State of the market | S&P

Fanning the flames

Hot bulker market drives prices up

As dry market rates spike, the price of ships has followed suit – along with the number of orders, and the level of activity on the S&P market. Clarksons reports that some 187 capesize orders were placed during the first half of 2007, with total dry newbuilding orders over the same period worth a total of some $31.5 billion. This is a drastic increase over the same period last year, when just $4.2 billion of bulkers were ordered. In the second half of last year, bulker orders reached $15.2 billion, making a total of $19.4 billion for the whole year. Bulkers currently represent almost 40 per cent of all orders placed in this half of the year, up from just eight per cent in the first half of 2006.

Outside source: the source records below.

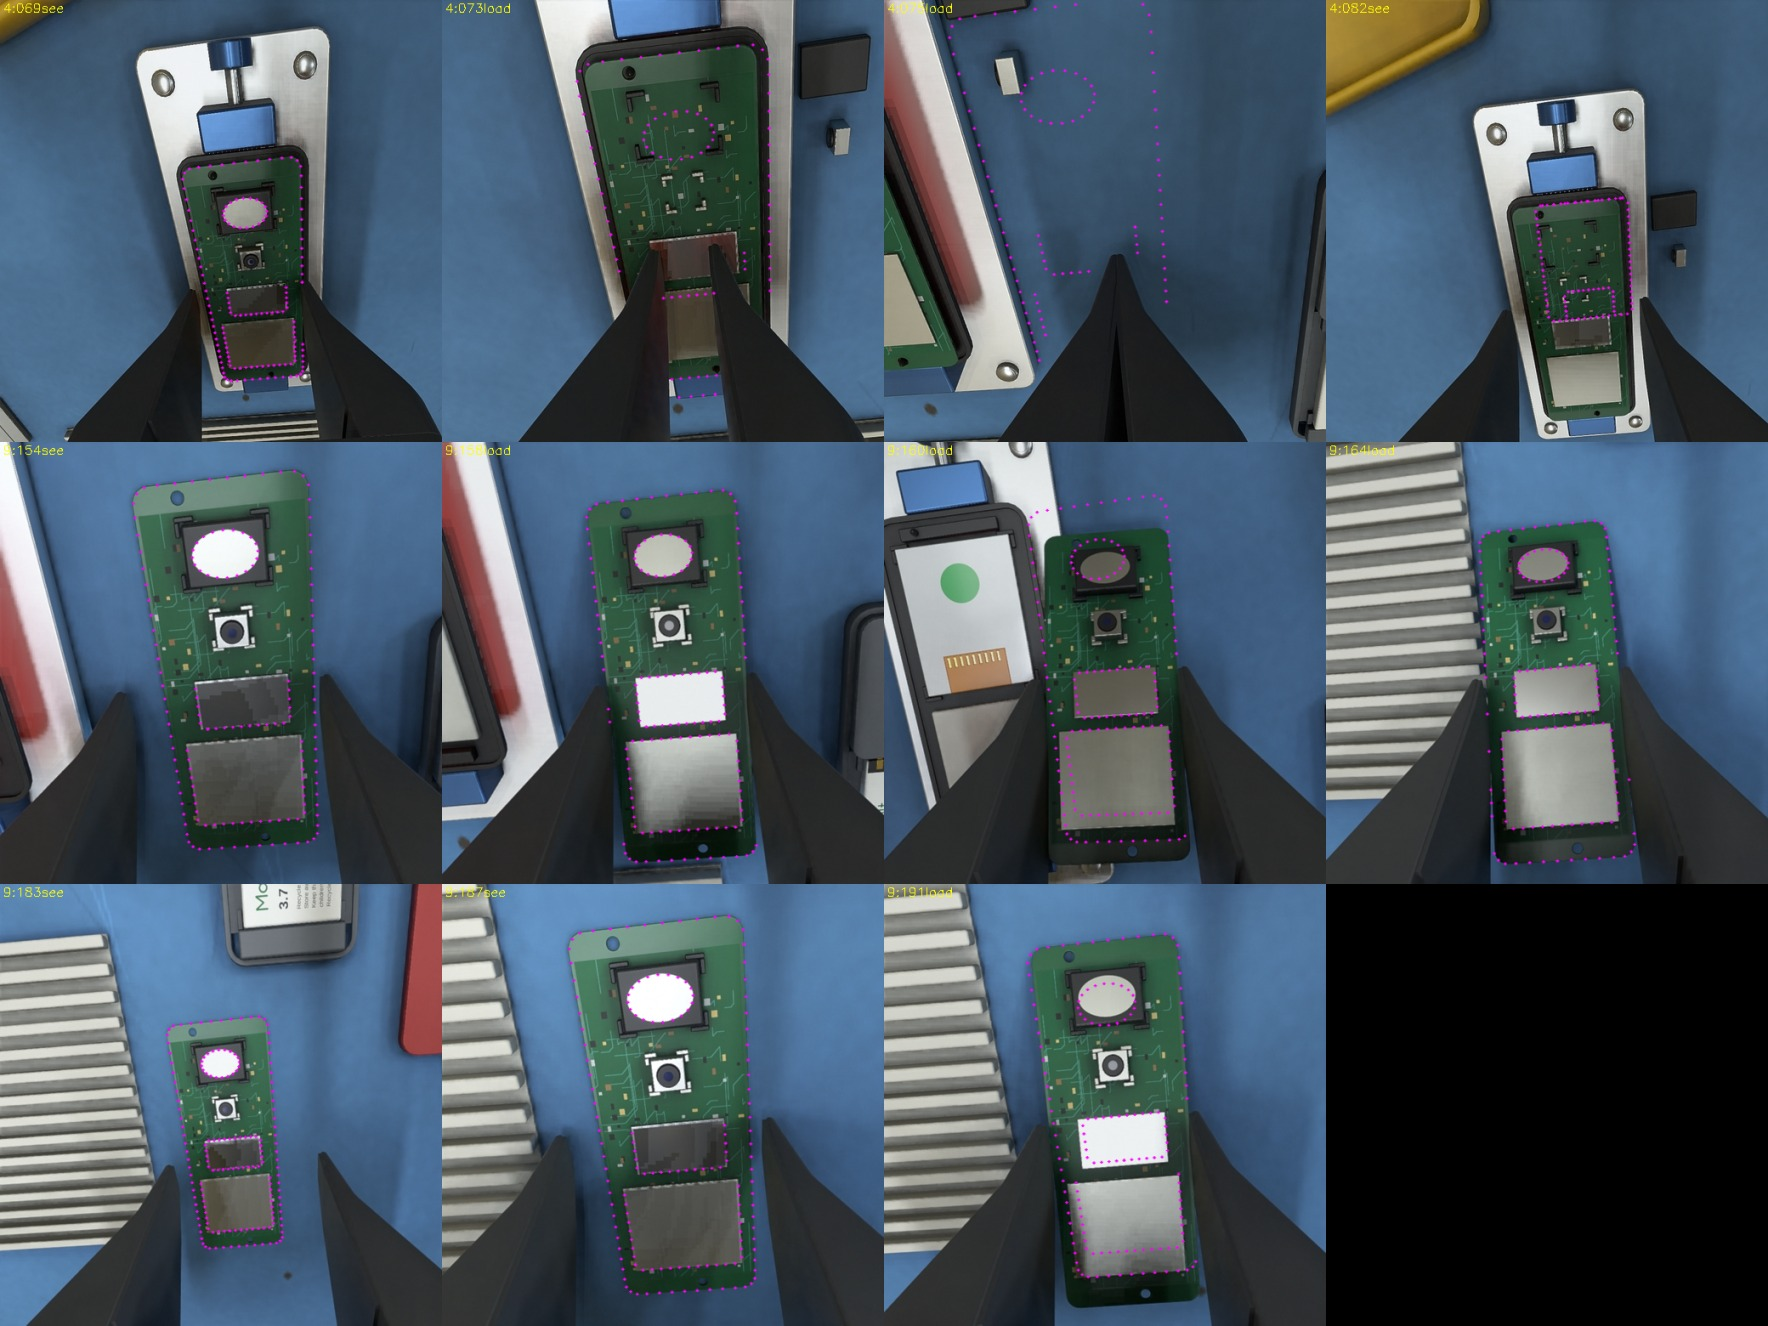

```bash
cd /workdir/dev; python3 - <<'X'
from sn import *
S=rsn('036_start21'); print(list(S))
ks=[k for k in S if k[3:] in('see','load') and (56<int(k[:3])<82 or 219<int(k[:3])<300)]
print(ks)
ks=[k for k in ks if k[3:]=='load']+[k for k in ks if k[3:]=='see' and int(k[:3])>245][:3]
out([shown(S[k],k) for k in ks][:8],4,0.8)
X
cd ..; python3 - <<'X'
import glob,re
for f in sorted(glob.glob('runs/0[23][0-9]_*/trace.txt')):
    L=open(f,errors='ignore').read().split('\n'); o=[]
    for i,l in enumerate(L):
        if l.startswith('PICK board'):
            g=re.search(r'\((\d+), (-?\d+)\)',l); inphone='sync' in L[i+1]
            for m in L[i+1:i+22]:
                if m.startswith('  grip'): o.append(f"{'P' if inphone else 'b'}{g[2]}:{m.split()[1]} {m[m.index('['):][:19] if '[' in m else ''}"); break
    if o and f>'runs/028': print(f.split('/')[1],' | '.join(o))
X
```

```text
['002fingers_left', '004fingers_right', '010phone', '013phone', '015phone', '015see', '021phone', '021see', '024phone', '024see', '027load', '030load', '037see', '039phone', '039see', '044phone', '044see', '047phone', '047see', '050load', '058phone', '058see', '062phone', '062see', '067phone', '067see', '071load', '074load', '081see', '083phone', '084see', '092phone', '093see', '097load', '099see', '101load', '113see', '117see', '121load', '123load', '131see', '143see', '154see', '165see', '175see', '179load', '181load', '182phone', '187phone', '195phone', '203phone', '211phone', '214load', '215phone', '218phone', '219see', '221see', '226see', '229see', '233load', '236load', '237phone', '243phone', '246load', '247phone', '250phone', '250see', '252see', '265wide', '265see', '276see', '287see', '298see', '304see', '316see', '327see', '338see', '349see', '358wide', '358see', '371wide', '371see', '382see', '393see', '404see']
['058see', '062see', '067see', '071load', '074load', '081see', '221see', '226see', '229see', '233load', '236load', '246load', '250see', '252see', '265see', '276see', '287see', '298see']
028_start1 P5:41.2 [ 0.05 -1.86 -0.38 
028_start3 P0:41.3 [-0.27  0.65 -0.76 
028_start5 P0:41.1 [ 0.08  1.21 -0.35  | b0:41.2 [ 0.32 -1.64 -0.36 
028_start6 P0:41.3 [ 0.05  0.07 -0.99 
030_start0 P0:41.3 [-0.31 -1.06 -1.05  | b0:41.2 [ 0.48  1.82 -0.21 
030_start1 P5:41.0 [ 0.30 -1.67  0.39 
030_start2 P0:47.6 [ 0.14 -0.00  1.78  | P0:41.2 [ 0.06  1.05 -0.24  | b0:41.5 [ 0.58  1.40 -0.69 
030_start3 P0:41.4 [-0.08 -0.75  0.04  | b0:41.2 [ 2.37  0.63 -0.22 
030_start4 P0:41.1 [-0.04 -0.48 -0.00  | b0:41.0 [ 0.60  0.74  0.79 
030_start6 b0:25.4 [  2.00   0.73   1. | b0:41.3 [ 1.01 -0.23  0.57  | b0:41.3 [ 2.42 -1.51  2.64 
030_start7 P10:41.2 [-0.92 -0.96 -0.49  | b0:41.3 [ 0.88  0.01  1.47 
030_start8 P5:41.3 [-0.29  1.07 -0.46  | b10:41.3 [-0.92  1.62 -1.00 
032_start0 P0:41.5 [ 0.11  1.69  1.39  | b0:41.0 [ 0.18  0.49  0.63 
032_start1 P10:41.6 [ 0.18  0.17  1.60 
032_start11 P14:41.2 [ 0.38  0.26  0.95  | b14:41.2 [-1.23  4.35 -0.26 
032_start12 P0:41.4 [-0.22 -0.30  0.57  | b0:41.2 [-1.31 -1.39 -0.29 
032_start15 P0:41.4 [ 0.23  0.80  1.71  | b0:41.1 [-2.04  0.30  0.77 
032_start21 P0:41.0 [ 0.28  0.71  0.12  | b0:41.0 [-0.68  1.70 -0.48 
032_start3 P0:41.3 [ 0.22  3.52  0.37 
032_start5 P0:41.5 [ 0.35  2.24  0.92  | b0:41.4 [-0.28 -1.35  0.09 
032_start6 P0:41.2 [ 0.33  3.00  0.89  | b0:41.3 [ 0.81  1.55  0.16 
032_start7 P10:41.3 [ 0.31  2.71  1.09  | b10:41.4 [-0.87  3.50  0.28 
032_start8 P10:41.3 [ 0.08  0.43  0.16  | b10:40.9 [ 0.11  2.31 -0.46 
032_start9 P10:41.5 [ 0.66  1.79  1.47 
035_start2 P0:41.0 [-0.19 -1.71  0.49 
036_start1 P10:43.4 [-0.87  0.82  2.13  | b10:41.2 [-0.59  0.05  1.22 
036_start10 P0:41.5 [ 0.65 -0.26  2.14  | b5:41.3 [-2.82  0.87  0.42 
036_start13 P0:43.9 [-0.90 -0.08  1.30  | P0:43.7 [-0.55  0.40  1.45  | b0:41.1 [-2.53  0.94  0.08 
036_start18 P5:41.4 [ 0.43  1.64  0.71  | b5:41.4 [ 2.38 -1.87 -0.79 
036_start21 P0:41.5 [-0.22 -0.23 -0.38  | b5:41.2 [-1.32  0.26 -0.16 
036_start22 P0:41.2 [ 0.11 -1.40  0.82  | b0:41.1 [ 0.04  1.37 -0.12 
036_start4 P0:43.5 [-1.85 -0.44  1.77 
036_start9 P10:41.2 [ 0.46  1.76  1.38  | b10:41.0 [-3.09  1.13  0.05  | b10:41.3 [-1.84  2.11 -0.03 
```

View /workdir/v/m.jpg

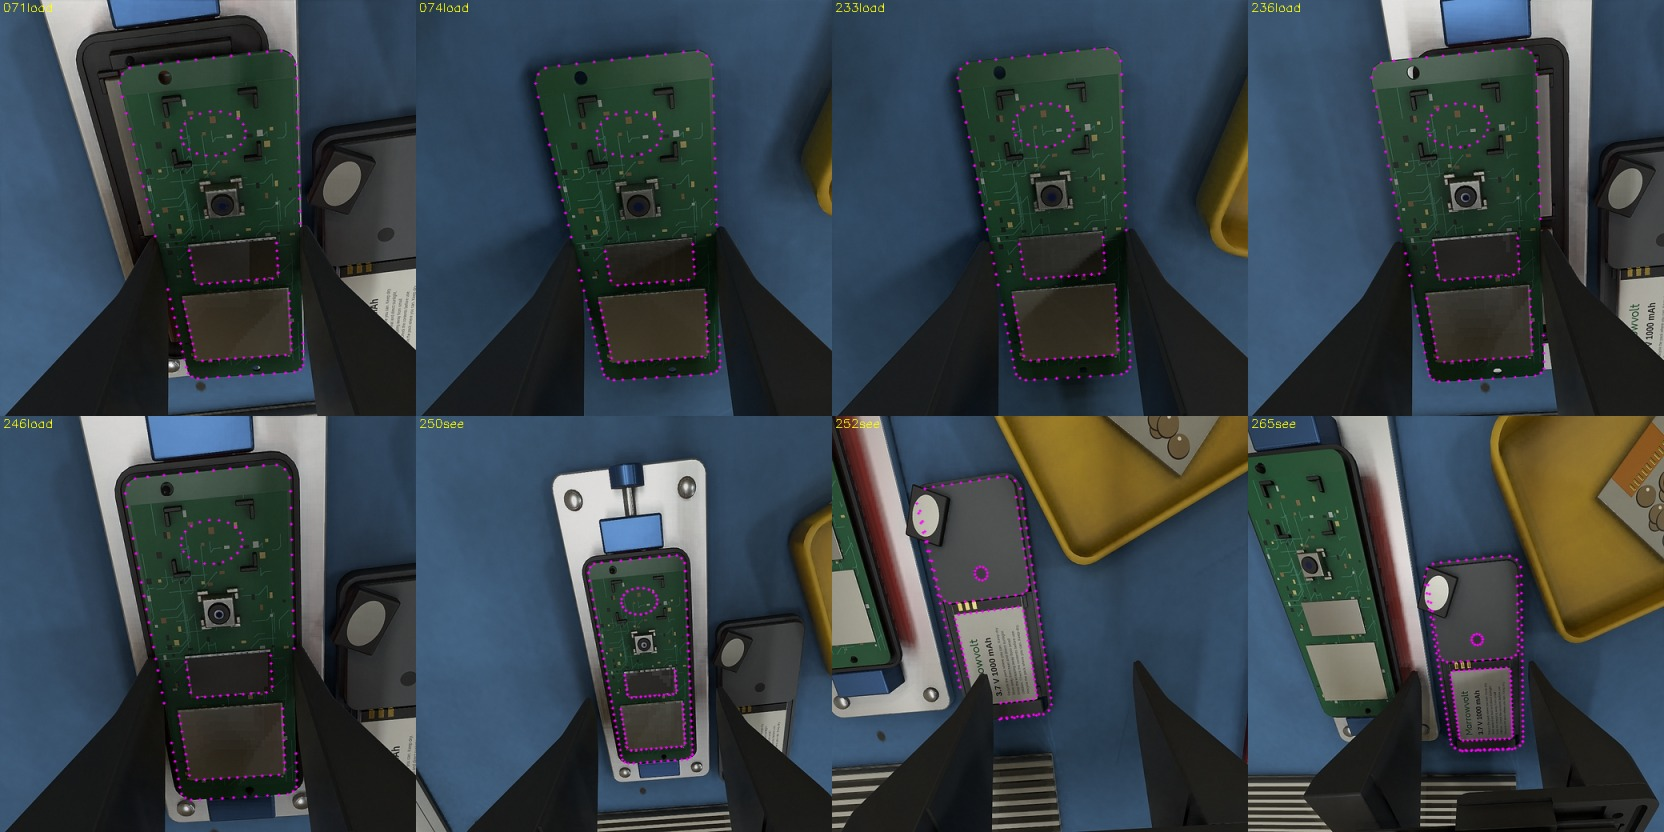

A number of large fleet transfers took place with owners seeking to cash in on the latest bulk market spike. Perhaps the two most spectacular deals of the summer were Eagle Bulkers’ purchase of 26 supramaxes from Anemi Maritime Services for a reported $1.1 billion in July, and Genco’s purchase of nine capesizes, again for $1.1 billion.

Tanker owners join the bulk party

Even players who are normally regarded as tanker specialists are looking to get in on the action. TOP Tankers made its first venture into the bulk market with the purchase of three vessels: a panamax, a supramax and a handymax, for a total price of $150 million. The vessels will be delivered between September 2007 and January 2008, and will be operated on long-term charter. According to chief executive Evangelos Pistiolis: “This acquisition represents the company’s first entry into the dry bulk sector, which has demonstrated significant growth in the past few years and is expected to remain robust based on strong fundamentals.” It went on to buy a futher three panamaxes in August.

Navios, also a newcomer to the capesize market, was reported as paying $240 million for two capesizes scheduled for delivery in 2009. Similar vessels had been ordered for some $95 million apiece just two months earlier. Turkish tanker specialist Besiktas Shipping purchased four capesize bulkers, and announced that it intended to expand its dry fleet to 10 vessels, although plans may change following its recent takeover by Double Hull Tankers.

With spot rates for capesize bulkers currently about three times those for VLCCs, some owners are also looking to convert single-hull tankers, which would in any case have to be phased out in three years time, into bulkers. Taiwanese Maritime Transport (TMT) currently has seven VLCCs waiting to be converted into VLOCs, a process which takes eight to nine months. China-based Hebei Ocean Shipping, which had already converted two single-hull VLCCs into ore carrier, has bought a further three vessels for conversion, in addition to a 16- strong capesize building programme, with the ships due for delivery between 2009 and 2011. Malaysia-based Wawasan Bulk Services, meanwhile, went against the trend altogether, putting its five remaining bulk vessels, one panamax and four handymaxes, out to tender, leaving it with a fleet of five chemical tankers.

Bull run or bubble?

Many bulker owners are taking advantage of the booming markets to make a quick turnround on vessels bought earlier this year before the steep rise in rates became apparent.

At the beginning of May, Fearnleys were predicting that growth in the world economy would be matched, but not exceeded, by the shipping capacity that will become available over the next few years. So far this year, increased bulker deliveries have been matched by an unexpected increase in world trade. But if orders continue to increase at the pace we have seen over this summer, shipowners could be ruing the prices that they are currently paying to get into the bulk game.